Empresários baianos conquistam mercado internacional de exportação de carne

Empresa genuinamente baiana, da região de Itapetinga, no centro sul baiano, fechou o primeiro contrato para exportar 250 toneladas de carne bovina para Hong Kong, na China. A duração é de seis meses, podendo ser renovado, e o embarque da primeira carga aconteceu no mês de dezembro de 2016, via Porto de Salvador. Os empresários possuem dois matadouros frigoríficos, que geram em média 400 empregos diretos. Desde o início da implementação das unidades, eles receberam o apoio da Secretaria da Agricultura do Estado (Seagri), por meio da Agência de Defesa Agropecuária da Bahia (Adab).

Esta semana, os empresários se reuniram com o secretário Vitor Bonfim para falar sobre a abertura dos novos mercados. “A China é um mercado promissor, que vai demandar cada vez mais a aquisição de alimentos de outros países, uma grande oportunidade para o Brasil. É muito bom ver o crescimento de uma empresa baiana, que nasceu com o apoio da Seagri, e, hoje, em tempos de crise, vive um momento de expansão”, disse o titular da Seagri.

Um dos proprietários da empresa, Alber Rezende, explicou que, “além de carne e vísceras, partes do boi comumente consumidas aqui, foram exportados subprodutos que para nós possuem pouco valor, como membrana e diafragma. Porém, na China, são iguarias, base de pratos tradicionais. Com a abertura dos novos mercados vamos ampliar a capacidade de abate e a parte frigorífica de armazenamento”.
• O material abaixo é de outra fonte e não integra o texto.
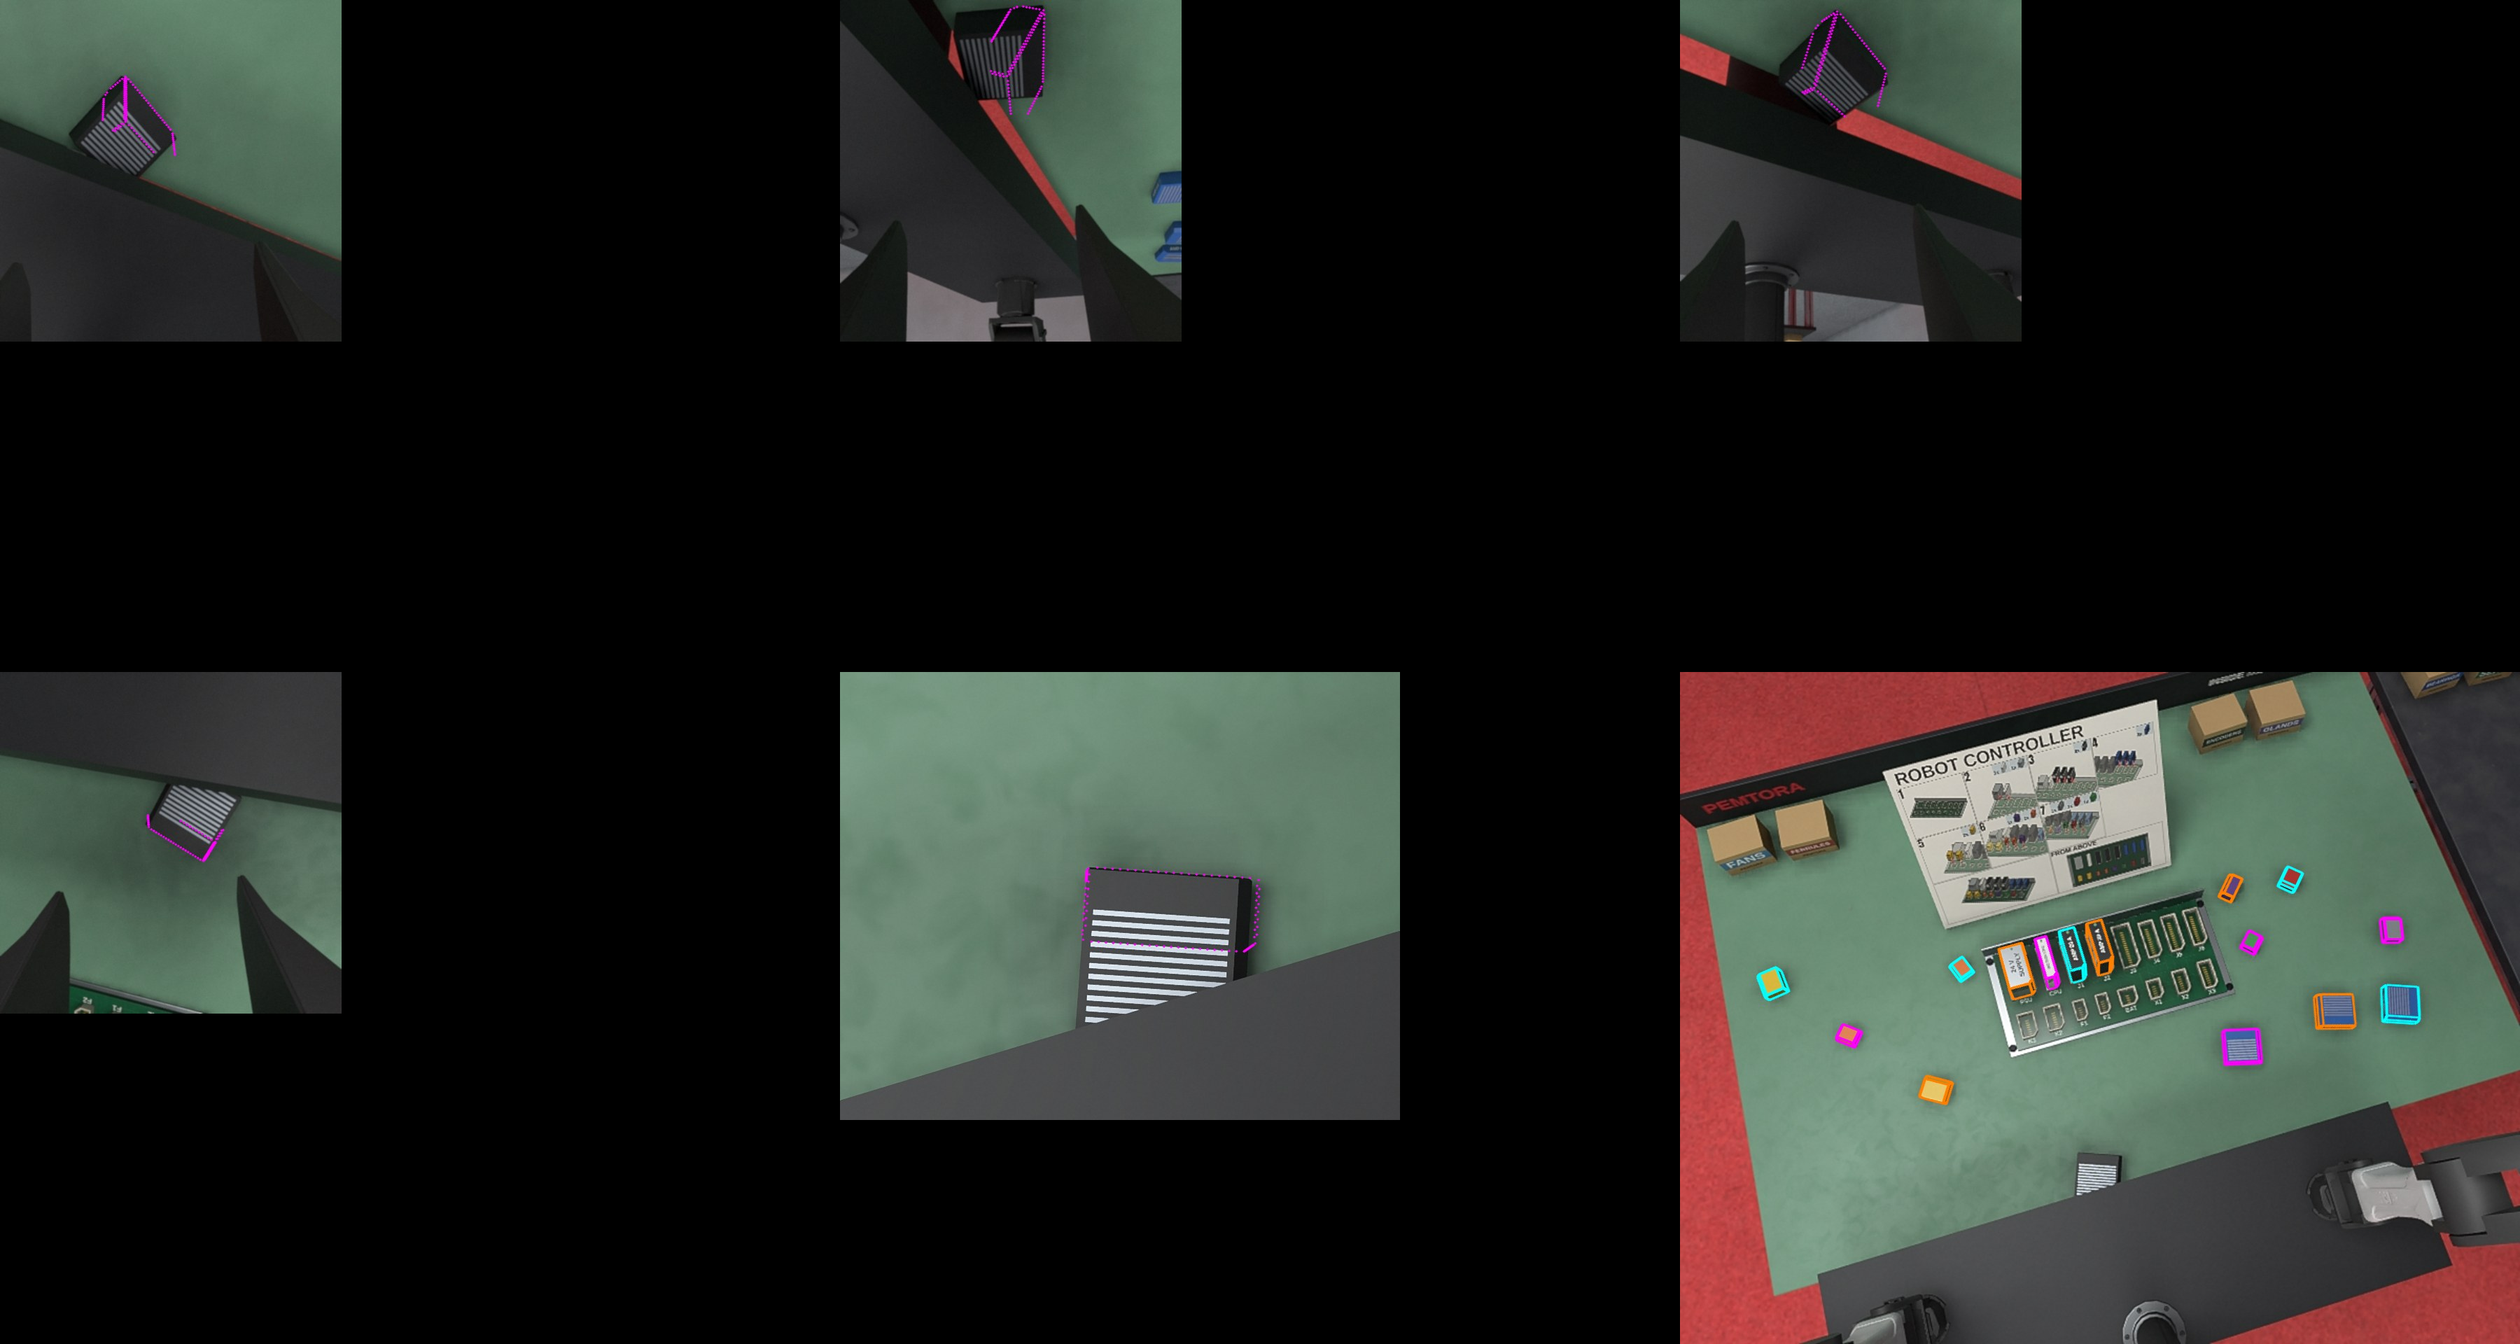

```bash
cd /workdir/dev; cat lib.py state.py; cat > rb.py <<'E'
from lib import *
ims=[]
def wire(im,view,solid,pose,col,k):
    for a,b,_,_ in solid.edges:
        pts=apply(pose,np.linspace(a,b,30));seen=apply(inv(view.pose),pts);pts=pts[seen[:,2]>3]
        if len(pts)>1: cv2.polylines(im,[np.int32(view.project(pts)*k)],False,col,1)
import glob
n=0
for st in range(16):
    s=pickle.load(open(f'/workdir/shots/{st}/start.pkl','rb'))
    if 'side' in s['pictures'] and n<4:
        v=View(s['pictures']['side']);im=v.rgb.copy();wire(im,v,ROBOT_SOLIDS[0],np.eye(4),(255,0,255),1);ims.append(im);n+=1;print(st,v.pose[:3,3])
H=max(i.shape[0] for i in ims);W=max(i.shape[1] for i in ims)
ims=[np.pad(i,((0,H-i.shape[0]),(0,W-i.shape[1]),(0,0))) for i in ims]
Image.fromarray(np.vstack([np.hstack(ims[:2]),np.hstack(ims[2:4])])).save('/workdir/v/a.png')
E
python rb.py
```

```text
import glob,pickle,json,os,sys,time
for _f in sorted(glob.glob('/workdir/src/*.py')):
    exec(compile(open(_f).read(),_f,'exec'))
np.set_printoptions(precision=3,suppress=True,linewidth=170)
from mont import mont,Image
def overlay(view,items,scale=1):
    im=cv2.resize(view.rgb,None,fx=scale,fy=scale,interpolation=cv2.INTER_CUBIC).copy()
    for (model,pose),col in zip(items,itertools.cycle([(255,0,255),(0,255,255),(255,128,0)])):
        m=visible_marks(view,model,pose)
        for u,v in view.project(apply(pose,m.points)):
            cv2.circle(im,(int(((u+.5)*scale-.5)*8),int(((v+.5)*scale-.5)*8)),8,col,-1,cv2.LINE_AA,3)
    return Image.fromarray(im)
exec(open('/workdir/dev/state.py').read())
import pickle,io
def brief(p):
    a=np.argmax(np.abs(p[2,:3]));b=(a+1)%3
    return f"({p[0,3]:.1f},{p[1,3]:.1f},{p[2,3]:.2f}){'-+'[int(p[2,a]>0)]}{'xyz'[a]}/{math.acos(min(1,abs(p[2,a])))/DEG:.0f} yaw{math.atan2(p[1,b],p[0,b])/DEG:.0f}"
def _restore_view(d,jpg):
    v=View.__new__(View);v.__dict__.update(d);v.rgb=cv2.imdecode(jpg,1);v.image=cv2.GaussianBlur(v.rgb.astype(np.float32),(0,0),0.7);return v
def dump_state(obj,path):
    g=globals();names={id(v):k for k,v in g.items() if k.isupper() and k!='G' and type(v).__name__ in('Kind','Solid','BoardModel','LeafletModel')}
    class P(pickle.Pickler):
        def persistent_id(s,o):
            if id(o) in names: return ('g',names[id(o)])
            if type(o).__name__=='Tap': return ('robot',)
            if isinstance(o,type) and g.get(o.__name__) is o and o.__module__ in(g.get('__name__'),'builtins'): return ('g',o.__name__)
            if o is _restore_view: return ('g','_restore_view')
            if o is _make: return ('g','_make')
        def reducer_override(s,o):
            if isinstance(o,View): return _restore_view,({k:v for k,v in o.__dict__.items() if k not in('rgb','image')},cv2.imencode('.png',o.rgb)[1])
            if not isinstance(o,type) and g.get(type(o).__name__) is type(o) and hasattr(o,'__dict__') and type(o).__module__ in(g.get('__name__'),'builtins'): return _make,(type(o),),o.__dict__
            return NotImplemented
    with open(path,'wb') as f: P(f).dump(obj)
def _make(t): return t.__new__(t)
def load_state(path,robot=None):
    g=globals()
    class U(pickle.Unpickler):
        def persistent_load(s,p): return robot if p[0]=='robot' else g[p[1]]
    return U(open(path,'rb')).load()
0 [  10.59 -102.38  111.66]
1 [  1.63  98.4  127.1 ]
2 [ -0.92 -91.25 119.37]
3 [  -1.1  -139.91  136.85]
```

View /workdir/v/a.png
O empresário informou que já estão se adaptando para exportar para o mercado Árabe, e realizar o abate halal, que deve obedecer a exigências específicas da tradição islâmica, como ser realizado em separado tradicional e executado por um muçulmano conhecedor dos fundamentos do abate de animais no Islã. Os equipamentos e utensílios utilizados precisam ser próprios para esse tipo de abate, entre outras exigências.

Matadouro

A unidade situada em Itapetinga atualmente está abatendo 250 animais dia, com meta de ampliação até o final deste ano para 350. O outro matadouro, localizado em Vitória da Conquista (sudoeste), é um equipamento multifuncional, que também abate cerca de 2000 suínos/mês, e trabalha com capacidade de 300 bois por dia, com expectativa de ampliação deste volume para 450. Os bois são comprados de criadores principalmente da região de Itapetinga, e comercializados para o extremo sul, sul e sudoeste da Bahia.

O matadouro de Itapetinga é credenciado pelo Serviço de Inspeção Federal (SIF), do Ministério da Agricultura (Mapa), que o torna apto a comercializar seus produtos em todo o território brasileiro e no exterior. A certificação assegura a qualidade de produtos de origem animal, comestíveis e não comestíveis.

A unidade de Vitória da Conquista foi credenciada em dezembro do ano passado, pela Adab, no Sistema Brasileiro de Inspeção de Produtos de Origem Animal (Sisbi), responsável por padronizar os procedimentos de inspeção de produtos de origem animal, que garantem a inocuidade e segurança do alimento, permitindo a venda dos produtos para todo o Brasil.